Regulation of the Day 137: Brownie Recipes

The Pentagon’s official brownie recipe is 26 pages long. If you don’t care to read document MIL-C-44072C in its entirety, here are some highlights:

-The water used in this recipe must adhere to EPA drinking water regulations.

-The eggs must comply with USDA “Regulations Governing the Inspection of Eggs and Egg Products (7 CFR Part 59).”

-The brownies must also comply with rules and standards from HHS, The American Association of Cereal Chemists (AACC), the American Oil Chemists Society (AOCS), the American Society for Testing and Materials (ASTM), the Association of Official Analytical Chemists (AOAC), and the National Academy of Sciences’ Food Chemicals Codex.

-The coating must be exactly right:

3.3.5 Brownie coating. The brownies shall be completely enrobed with a continuous uniform chocolate coating (see 3.2.14) in an amount which shall be not less than 29 percent by weight of the finished product.
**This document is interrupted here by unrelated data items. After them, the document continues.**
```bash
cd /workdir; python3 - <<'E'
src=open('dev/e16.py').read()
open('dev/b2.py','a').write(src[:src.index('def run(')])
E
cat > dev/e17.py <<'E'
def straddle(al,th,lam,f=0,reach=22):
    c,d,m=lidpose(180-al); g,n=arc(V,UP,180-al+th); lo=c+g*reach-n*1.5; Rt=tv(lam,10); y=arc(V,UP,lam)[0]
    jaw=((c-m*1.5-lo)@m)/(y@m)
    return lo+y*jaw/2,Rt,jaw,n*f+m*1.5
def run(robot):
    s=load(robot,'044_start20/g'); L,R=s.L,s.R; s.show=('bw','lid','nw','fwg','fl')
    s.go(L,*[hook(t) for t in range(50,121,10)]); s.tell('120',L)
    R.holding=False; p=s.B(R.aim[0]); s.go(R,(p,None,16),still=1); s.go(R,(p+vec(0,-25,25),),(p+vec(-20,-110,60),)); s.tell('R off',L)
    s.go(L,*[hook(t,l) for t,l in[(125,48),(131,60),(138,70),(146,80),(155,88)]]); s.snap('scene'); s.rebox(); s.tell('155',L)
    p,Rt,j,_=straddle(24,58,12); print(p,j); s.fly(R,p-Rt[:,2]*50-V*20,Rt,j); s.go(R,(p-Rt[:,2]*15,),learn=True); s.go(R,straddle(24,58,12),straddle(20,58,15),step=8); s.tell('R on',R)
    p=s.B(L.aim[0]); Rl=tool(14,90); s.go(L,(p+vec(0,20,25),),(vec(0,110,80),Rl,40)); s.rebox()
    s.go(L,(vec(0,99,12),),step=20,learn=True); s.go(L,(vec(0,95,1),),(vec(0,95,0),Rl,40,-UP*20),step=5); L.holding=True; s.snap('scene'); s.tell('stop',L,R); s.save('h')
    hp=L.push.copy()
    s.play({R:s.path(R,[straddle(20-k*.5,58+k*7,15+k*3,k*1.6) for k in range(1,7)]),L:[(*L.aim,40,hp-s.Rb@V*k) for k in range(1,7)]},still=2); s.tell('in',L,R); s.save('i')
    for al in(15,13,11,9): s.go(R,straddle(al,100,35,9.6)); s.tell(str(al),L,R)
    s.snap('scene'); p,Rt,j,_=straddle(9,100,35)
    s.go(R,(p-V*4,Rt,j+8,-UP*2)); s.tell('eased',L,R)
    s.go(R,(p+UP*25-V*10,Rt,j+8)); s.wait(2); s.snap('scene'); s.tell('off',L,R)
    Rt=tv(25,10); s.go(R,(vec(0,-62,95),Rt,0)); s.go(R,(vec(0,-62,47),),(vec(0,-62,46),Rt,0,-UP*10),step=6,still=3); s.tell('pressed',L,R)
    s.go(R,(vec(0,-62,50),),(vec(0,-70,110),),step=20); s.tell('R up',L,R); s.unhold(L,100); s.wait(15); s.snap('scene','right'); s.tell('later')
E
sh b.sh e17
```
-Like pecans on your brownies?

3.2.5.2 Nuts, pecans, shelled. Shelled pecan pieces shall be of the small piece size classification, shall be of a light color, and shall be U.S. Grade No. 1 Pieces of the U.S. Standards for Grades of Shelled Pecans. A minimum of 90 percent, by weight, of the pieces shall pass through a 4/16-inch diameter round hole screen and not more than 2 percent, by weight, shall pass through a 2/16-inch diameter round hole screen. The shelled pecans shall be coated with an approved food grade antioxidant and shall be of the latest season’s crop.

And so on.

By contrast, delicious recipes from allrecipes.com and cooking.com are less than a page each.

UPDATE: Reason’s Katherine Mangu-Ward has more; her post was picked up by Fark, too. The comment thread is pretty entertaining.

Let Your Voice Be Heard

Today’s Daily Caller features an article from me about CEI’s entry in the EPA’s YouTube video contest on regulations, expertly produced by my colleagues Drew Tidwell and Nicole Ciandella.

The theme of the video contest is “Let your voice be heard.” The problem is that over-regulation drowns out your voice in a cacophony of commands and controls from the minute you get up in the morning until you go to bed at night. The Code of Federal Regulations is 157,000 pages long. And it’s still growing. Enough is enough.

Hopefully CEI’s video isn’t the only entry that makes that important point.

The EPA’s Regulation Video Contest

The EPA ($10,500,000,000 budget, 17,000+ employees) is holding a YouTube video contest where entrants make videos about how great regulations are, and why we need more of them. The winner gets $2,500 of taxpayers’ money.

CEI decided to enter the contest. Our view of regulation is less sanguine, as you can see below.

Friday Regulation Roundup

Some of the stranger governmental goings-on I dug up over the week:

-The federal government is spending $73m this year on the Agricultural Water Enhancement Program.

-The federal government has 5,647 words of formaldehyde regulations for the workplace.

-The federal government has an Arthritis Advisory Committee. They’re meeting on May 12 if you care to attend.

-Government spends $2,000,000 on phone lines for a town of 80 people, some of whom already own satellite dishes.

OSHA considers sand a poison because it contains silica.

-Vermont to spend $150,000 to build a tunnel for salamanders to cross a road safely.

-The federal government has a Highbush Blueberry Council.

-A fish hatchery in South Dakota is getting $20,000 in stimulus money for new light fixtures.

-In Virginia, it is illegal in many instances to turn on your air conditioning before May 1. Cato’s Tom Firey has more.

EPA says that de-icing fluid for windshields is an environmental hazard. Worried airline pilots say the EPA is the real safety hazard.

-It is illegal in Kentucky for anyone under 18 to play pool without photo ID and written parental consent.